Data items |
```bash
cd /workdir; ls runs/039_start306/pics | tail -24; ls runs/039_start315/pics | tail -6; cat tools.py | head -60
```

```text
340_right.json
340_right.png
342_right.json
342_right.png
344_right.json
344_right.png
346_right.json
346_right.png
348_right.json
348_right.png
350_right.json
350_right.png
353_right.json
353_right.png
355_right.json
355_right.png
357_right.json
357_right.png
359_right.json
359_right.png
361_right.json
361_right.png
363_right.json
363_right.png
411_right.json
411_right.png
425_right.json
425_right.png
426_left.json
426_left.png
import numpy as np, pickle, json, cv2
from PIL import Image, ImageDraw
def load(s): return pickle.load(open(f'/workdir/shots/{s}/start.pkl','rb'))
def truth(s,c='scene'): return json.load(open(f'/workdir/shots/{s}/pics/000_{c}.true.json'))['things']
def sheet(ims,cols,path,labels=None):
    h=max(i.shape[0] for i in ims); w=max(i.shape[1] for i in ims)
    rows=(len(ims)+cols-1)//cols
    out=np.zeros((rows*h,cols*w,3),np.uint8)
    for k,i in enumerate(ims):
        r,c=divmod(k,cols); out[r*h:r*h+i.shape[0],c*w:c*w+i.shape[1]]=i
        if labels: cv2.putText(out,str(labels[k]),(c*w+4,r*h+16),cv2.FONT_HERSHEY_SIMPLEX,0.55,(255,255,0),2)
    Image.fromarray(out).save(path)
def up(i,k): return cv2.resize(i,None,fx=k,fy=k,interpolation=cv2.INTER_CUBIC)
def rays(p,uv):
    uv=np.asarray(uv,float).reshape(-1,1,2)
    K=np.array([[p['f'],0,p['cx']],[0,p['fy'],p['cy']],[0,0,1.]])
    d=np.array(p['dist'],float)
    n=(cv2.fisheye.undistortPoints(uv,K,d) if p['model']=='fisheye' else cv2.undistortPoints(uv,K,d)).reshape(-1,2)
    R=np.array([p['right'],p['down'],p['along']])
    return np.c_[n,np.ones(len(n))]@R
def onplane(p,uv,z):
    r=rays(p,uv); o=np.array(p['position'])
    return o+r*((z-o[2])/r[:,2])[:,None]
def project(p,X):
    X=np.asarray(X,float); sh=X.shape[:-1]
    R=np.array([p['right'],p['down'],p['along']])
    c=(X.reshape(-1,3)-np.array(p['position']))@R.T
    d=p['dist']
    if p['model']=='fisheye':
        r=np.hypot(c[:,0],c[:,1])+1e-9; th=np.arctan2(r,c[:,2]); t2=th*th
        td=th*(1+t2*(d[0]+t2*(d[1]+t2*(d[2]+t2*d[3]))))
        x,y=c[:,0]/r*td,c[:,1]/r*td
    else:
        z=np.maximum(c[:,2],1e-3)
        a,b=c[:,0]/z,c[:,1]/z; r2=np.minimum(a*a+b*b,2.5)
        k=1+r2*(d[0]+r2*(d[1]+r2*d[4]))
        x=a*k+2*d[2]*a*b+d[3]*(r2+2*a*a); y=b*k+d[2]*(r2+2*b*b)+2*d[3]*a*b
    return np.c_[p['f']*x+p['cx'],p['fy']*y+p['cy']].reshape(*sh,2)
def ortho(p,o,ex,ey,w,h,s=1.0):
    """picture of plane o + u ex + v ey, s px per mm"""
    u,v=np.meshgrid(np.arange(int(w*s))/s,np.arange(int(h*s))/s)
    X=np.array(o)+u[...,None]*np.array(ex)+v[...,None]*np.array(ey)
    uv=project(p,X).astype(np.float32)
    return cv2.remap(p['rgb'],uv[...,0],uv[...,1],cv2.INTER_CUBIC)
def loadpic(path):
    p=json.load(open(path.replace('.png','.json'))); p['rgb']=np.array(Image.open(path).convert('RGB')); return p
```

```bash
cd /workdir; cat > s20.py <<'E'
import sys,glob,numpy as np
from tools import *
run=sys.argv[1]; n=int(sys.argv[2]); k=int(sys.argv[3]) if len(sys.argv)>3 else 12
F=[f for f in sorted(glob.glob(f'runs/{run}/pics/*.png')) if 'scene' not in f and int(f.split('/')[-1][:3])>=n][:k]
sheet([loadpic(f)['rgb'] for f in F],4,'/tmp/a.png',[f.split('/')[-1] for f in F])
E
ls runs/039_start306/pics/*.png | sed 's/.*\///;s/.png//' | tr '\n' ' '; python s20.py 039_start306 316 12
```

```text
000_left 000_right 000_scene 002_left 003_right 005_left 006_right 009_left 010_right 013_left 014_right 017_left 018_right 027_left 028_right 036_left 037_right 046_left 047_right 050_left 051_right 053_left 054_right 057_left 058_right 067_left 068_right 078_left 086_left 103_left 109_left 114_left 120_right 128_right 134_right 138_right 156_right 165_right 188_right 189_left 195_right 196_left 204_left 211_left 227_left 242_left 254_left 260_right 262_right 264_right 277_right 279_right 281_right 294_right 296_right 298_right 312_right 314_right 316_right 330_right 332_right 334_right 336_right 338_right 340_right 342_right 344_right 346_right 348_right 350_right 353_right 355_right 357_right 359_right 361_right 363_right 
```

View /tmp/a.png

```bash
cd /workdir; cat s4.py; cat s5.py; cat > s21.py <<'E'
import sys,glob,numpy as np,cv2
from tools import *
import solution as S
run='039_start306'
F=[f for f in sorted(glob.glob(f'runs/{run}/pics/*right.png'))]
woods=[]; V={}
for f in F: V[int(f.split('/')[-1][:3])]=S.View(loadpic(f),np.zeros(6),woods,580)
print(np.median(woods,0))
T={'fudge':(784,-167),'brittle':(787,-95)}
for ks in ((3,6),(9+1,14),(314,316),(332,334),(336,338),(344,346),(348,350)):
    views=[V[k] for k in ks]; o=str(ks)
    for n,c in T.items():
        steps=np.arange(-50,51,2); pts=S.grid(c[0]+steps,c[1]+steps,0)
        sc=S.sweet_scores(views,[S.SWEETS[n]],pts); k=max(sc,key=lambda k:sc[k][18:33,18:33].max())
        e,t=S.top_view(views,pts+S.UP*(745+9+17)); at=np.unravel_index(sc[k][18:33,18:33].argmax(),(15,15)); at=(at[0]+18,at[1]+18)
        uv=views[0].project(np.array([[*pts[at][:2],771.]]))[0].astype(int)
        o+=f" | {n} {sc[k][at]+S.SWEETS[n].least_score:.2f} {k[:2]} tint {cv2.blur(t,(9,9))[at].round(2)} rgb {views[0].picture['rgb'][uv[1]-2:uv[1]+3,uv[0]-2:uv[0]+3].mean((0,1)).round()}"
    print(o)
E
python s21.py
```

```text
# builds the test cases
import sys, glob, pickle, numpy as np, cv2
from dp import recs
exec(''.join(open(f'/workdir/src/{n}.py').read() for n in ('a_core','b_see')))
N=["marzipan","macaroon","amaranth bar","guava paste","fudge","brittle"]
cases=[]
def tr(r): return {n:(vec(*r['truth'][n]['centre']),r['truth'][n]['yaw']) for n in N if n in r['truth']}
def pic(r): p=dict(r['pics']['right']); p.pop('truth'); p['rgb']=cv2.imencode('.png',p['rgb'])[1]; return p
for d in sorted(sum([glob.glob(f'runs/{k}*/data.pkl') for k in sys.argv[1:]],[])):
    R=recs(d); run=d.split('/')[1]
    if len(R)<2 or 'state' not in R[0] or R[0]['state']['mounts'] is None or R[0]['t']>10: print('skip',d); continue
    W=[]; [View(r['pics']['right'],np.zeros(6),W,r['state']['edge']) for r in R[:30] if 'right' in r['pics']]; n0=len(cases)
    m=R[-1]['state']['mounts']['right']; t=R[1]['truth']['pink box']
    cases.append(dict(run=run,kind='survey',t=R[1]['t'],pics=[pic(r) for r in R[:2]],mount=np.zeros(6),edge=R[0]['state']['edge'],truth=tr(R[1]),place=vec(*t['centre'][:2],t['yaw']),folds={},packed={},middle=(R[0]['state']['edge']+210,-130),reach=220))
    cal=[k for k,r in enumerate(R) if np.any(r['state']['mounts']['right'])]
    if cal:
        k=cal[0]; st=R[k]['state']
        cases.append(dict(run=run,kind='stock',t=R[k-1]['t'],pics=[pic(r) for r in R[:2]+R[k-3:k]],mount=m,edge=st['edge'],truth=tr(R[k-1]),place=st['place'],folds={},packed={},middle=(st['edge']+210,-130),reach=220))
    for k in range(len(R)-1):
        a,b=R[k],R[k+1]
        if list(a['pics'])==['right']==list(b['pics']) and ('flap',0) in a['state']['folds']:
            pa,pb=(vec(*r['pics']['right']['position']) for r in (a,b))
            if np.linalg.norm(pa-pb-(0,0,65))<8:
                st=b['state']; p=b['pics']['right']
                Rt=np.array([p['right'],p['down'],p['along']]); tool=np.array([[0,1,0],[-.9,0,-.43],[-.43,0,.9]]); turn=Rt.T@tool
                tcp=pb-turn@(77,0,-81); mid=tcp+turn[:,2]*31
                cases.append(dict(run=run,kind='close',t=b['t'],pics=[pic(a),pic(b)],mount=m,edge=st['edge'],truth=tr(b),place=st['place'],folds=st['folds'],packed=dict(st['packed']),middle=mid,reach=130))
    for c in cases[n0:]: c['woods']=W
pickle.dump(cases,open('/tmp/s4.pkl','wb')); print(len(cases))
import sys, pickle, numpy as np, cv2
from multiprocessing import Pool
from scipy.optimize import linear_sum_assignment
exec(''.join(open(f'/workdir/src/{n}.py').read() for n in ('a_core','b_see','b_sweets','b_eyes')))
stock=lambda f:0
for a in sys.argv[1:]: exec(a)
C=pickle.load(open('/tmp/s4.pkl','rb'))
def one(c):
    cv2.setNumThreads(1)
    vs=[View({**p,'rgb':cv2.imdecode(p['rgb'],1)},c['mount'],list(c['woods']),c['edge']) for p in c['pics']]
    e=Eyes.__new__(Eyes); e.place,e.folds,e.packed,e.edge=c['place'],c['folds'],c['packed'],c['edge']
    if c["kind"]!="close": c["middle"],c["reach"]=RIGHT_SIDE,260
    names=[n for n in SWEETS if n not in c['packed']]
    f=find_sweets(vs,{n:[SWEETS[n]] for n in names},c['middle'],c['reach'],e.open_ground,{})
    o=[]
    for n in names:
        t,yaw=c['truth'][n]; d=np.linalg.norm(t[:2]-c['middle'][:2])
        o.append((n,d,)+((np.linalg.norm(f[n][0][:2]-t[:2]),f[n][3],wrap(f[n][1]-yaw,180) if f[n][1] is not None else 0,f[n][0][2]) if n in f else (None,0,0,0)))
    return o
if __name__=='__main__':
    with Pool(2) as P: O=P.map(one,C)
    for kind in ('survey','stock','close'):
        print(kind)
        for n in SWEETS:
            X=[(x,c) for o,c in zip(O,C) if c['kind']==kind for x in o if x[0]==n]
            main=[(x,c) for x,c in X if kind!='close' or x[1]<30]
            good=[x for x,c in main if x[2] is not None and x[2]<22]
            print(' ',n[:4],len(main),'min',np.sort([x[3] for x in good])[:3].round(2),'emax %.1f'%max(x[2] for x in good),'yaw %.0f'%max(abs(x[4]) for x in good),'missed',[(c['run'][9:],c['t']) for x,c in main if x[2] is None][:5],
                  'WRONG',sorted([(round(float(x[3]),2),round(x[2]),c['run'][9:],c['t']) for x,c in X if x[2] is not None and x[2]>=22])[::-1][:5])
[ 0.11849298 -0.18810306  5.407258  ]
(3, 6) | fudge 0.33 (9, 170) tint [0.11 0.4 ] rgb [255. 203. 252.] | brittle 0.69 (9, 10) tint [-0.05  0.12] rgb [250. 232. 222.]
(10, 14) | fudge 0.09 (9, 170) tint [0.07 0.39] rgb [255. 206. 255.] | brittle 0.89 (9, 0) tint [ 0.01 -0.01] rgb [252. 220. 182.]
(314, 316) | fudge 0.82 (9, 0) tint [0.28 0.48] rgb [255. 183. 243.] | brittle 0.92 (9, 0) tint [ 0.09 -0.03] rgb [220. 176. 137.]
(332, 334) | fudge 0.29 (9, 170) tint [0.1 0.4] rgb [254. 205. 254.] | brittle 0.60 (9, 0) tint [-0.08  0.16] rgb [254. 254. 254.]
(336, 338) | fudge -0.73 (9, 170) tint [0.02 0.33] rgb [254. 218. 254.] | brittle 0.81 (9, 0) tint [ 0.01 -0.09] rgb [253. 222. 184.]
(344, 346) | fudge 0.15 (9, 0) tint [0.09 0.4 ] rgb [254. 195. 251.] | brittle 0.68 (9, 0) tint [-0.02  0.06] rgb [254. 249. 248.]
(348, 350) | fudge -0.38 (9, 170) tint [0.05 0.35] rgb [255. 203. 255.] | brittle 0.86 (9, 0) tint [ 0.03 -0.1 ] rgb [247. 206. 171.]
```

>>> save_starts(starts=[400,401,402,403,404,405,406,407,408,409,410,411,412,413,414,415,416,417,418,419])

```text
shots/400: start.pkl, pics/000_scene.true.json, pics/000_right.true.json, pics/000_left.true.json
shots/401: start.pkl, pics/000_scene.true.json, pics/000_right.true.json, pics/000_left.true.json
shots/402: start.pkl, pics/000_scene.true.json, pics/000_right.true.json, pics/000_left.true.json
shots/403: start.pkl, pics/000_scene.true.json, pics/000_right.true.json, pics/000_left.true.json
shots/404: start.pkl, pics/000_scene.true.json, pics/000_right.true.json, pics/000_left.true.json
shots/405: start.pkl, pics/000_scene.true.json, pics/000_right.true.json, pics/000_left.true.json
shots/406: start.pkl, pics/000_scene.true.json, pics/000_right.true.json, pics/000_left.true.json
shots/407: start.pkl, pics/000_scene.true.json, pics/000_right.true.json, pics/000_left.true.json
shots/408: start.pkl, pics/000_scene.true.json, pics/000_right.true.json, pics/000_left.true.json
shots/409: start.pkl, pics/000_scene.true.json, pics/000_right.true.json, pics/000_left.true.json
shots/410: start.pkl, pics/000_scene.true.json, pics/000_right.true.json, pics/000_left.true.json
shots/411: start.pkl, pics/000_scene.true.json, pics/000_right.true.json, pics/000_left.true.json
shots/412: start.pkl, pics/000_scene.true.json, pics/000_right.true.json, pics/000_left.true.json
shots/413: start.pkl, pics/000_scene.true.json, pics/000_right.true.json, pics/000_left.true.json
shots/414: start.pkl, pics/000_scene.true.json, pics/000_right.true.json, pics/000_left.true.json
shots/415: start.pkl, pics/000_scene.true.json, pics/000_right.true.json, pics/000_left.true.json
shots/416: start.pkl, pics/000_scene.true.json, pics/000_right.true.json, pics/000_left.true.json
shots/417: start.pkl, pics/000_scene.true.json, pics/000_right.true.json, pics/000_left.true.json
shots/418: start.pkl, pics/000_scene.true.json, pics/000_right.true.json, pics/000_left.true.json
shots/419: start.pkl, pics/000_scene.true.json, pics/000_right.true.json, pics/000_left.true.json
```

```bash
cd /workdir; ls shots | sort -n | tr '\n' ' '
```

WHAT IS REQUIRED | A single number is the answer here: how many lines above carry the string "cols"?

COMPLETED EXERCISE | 4